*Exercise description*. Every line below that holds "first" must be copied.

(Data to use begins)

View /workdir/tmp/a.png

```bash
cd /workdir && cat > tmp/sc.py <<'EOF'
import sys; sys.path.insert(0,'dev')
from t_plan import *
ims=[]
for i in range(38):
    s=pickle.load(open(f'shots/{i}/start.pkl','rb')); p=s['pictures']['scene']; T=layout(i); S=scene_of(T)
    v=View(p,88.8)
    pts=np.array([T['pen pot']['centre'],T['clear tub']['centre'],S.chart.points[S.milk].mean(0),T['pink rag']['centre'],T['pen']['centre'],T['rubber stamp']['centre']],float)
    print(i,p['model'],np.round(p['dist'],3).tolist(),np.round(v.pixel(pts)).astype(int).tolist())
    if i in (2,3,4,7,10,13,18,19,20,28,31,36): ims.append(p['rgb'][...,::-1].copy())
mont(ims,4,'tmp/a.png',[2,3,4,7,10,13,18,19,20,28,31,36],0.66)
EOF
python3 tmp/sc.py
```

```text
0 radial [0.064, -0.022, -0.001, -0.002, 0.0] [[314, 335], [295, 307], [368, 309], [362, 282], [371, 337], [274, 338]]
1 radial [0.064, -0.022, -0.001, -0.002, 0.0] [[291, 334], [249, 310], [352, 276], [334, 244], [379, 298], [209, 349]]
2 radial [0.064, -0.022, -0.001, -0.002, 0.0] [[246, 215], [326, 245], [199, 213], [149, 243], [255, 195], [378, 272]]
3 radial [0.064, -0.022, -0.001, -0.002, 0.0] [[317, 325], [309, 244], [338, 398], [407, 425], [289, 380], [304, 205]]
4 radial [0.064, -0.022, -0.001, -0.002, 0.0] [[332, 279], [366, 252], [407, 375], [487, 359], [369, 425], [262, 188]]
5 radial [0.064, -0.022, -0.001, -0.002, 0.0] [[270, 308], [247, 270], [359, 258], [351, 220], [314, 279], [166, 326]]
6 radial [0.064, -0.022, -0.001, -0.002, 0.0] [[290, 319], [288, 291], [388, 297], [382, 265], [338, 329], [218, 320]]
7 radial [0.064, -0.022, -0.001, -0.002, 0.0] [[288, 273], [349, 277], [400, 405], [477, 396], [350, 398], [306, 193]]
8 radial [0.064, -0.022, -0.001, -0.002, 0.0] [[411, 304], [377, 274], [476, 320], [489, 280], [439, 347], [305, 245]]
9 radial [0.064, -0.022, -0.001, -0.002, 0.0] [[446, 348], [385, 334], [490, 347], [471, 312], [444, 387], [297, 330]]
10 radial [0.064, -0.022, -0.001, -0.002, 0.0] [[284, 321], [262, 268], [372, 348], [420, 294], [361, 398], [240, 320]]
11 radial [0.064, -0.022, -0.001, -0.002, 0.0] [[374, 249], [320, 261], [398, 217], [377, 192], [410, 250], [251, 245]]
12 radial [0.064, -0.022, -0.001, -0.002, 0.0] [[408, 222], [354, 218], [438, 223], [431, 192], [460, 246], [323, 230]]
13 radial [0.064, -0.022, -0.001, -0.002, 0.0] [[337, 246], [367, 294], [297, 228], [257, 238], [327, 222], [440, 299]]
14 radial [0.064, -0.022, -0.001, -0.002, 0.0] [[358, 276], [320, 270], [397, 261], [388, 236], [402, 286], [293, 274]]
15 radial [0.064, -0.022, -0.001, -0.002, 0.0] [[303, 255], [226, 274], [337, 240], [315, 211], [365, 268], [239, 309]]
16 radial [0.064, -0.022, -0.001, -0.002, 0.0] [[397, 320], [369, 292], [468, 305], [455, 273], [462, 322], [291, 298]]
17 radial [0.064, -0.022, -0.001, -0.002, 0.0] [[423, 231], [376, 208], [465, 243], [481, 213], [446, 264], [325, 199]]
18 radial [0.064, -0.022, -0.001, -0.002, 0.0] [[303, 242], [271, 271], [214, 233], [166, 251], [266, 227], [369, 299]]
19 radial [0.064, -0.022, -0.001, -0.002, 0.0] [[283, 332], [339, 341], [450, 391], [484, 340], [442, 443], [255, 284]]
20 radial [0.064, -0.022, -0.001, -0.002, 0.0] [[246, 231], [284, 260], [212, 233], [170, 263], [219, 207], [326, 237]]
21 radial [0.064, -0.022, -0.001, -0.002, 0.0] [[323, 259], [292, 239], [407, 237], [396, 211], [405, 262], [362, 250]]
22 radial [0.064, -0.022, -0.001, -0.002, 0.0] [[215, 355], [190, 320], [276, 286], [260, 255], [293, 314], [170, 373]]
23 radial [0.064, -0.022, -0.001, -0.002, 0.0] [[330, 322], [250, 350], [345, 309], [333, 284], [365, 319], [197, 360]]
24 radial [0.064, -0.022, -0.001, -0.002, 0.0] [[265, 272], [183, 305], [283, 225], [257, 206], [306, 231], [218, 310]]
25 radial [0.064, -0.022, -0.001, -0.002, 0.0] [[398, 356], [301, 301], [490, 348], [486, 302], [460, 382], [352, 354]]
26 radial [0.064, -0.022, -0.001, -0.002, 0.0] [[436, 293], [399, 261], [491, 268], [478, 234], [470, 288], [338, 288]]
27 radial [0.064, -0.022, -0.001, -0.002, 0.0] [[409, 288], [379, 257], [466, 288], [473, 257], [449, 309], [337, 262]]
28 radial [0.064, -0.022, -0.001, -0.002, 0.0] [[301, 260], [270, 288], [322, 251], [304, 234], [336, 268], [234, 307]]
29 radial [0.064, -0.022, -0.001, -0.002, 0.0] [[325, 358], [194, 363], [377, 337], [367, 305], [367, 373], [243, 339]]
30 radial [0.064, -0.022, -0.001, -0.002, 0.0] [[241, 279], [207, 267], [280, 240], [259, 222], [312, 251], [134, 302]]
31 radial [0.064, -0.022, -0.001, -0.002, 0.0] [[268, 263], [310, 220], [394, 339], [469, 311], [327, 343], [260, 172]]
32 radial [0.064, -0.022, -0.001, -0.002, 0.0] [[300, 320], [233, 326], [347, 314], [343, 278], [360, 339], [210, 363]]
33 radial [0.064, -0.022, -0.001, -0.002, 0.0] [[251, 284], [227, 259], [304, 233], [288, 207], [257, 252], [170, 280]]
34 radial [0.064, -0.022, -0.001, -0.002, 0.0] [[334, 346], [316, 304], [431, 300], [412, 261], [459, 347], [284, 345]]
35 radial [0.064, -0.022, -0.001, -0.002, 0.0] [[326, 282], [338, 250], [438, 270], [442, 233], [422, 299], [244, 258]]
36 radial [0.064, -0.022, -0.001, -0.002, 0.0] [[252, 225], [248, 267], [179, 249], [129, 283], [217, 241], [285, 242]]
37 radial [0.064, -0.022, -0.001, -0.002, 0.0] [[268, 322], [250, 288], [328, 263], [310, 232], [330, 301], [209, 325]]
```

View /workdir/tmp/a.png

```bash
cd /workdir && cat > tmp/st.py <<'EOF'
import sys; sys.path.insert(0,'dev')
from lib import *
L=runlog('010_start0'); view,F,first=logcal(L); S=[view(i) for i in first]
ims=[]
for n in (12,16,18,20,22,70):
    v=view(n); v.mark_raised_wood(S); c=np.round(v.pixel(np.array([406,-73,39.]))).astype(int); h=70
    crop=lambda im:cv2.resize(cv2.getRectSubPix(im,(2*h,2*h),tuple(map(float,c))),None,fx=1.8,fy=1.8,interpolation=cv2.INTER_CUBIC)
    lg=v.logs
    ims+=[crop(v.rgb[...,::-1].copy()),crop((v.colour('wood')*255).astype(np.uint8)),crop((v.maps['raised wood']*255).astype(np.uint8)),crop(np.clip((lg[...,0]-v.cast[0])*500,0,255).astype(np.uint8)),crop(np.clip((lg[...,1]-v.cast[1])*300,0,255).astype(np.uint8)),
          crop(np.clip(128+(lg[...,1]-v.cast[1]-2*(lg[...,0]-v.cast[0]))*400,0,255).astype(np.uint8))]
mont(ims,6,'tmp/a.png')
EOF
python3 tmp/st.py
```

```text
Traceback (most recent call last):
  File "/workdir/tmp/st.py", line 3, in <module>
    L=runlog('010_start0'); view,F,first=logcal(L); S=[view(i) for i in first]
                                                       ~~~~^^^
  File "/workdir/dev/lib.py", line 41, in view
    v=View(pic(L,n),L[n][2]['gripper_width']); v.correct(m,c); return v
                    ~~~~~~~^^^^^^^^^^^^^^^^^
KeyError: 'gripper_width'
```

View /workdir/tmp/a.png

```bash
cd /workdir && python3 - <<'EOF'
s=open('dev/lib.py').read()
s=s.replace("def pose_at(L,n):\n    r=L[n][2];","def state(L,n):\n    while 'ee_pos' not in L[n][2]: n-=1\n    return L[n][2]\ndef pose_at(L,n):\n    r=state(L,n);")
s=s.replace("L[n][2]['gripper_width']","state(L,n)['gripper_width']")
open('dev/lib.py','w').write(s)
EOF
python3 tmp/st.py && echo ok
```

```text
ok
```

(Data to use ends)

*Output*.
L=runlog('010_start0'); view,F,first=logcal(L); S=[view(i) for i in first]
    L=runlog('010_start0'); view,F,first=logcal(L); S=[view(i) for i in first]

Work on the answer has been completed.